Conservative-run Bromley had its Ofsted inspection of its children services department in April last year. The findings were as dire as in the Croydon report published a fortnight ago.

At the time of the release of the Bromley report, Carr made the same sort of noises which Newman has spouted in the last couple of weeks, expressing confidence in his council officials’ ability to turn things around and shrugging off any suggestion that there would be need of resignations.

But last week Justine Greening, the Tory government’s education secretary, declared that Bromley is “still failing” to provide adequate children’s services, particularly in regards to social services.

Like Croydon, since it  was found to be “inadequate” in caring for some of its borough’s most vulnerable children, Bromley has had a commissioner appointed by the Secretary of State to peer over the shoulders of council workers and rustle through their paperwork and files. The Bromley inspector, Frankie Sulke, found there had been “positive improvements” since last year, but that “the Secretary of State remains satisfied that the council is still failing to perform to an adequate standard, some or all of the functions”.

On Tuesday, Greening issued a direction ordering Bromley to comply with any instructions issued by the Department for Education; to ensure that the independent chair of the council’s improvement board reports in writing to the Secretary of State once every three months; and ensure that the deputy chief executive of the council’s focus is directed exclusively towards improved delivery of children’s social care functions.

Initially, Carr welcomed these recommendations. “This decision indicates a real confidence in what we are doing to continue our stated trajectory towards providing excellent services to our young people.”

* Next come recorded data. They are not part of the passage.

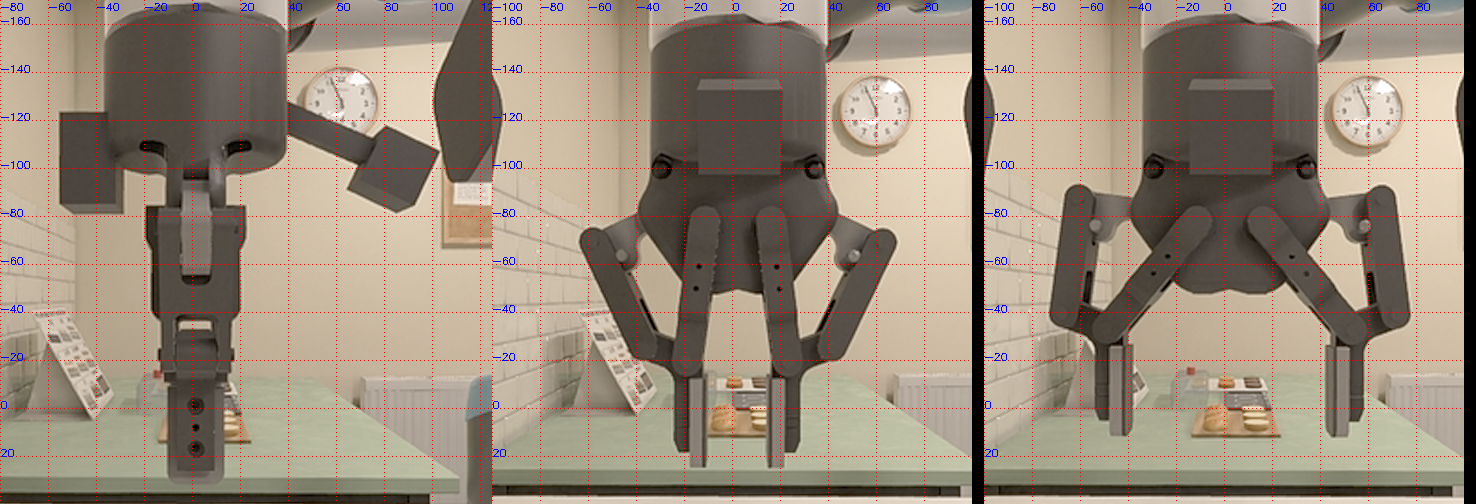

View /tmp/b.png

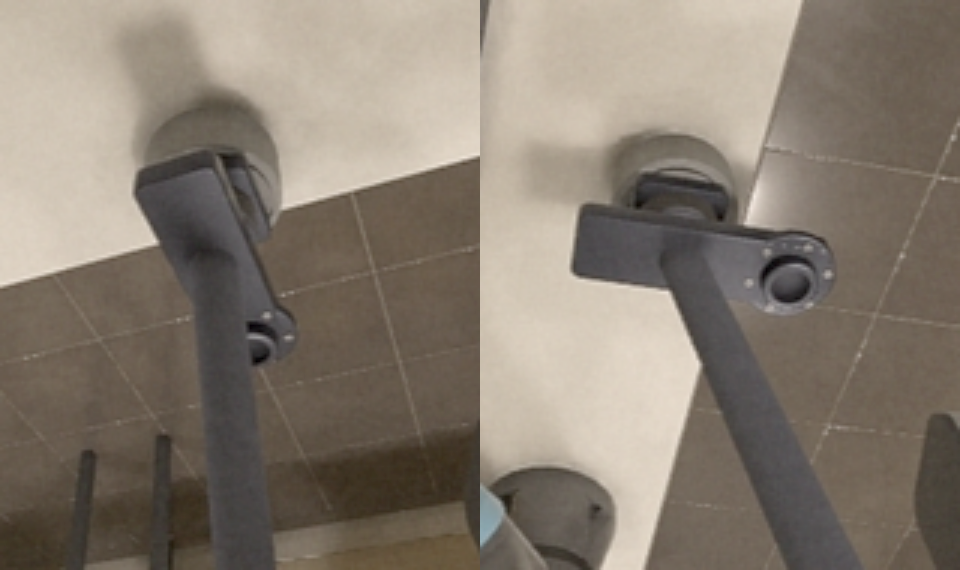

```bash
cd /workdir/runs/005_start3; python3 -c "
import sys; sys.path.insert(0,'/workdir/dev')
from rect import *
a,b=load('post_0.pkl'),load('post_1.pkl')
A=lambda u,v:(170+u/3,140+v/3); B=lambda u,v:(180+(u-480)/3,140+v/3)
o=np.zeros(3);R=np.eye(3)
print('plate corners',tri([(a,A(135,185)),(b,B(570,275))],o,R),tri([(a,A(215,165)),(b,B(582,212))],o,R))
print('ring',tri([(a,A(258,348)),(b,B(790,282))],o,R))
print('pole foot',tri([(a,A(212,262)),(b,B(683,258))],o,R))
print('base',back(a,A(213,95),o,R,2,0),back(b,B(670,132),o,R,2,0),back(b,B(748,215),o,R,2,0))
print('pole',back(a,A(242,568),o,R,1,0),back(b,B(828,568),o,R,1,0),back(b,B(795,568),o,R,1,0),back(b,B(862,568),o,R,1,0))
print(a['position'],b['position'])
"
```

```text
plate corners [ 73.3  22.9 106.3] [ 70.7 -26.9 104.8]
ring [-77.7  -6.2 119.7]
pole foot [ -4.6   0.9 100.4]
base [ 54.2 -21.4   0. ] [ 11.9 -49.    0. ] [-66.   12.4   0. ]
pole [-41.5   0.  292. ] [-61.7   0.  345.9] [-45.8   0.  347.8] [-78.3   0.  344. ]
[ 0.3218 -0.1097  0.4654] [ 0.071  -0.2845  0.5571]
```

Less than 48 hours later, the decision had been made that Carr should quit as council leader.

Stephen Carr: forced to resign over adverse Ofsted report

Carr – who is in a relationship with Croydon councillor Sara Bashford – is mindful that there are local elections next May. “In no way is this decision defeatist, I am resigning now to give our new leader enough time to establish a mandate ahead of the elections in May,” he told one Bromley newspaper.

And then the arse-covering bit: “Of course I was never concerned about my position as leader, I have been regularly re-elected by my party members, I just feel it is time for someone else to take over,” Carr said.

As if.

There are local elections in Croydon, too, in eight months’ time. Where this becomes tricky for Newman is that the commissioner appointed to look into Croydon’s children’s services, Eleanor Brazil, is due to issue her progress report in December.

If, as seems highly likely, Brazil is less than impressed with the efforts made to improve children’s services in Croydon – the council executive director responsible, Barbara Peacock, is supposed to have been working on problems within the department since July 2016 – then Newman’s position will be seen to have become untenable. And the countdown to the Town Hall elections will make the political damage to the Croydon Labour Party all the greater.

The Labour group of councillors had a “difficult” meeting on Thursday night. It was unusual for the absence of Jo Negrini, the too-powerful council chief executive who attends most of the Labour group’s meetings to keep a check on what her (supposedly) political masters might be getting up to.

Negrini’s absence meant that some councillors felt able to speak more freely than usual. During the meeting, there were calls for councillors to take a firmer  grip on the conduct and performance of the council’s professional staff. Newman was criticised, albeit indirectly, for his failure to apologise adequately for the council’s failings and his refusal to criticise the performance of council officials.

Yesterday’s resignation of a similarly unapologetic council leader in Bromley will only serve to underline the jeopardy which Newman is trying to navigate. His performance in the Town Hall chamber on Monday night – the first time Croydon’s 70 councillors have been summoned to a full council in three months – will be watched very carefully.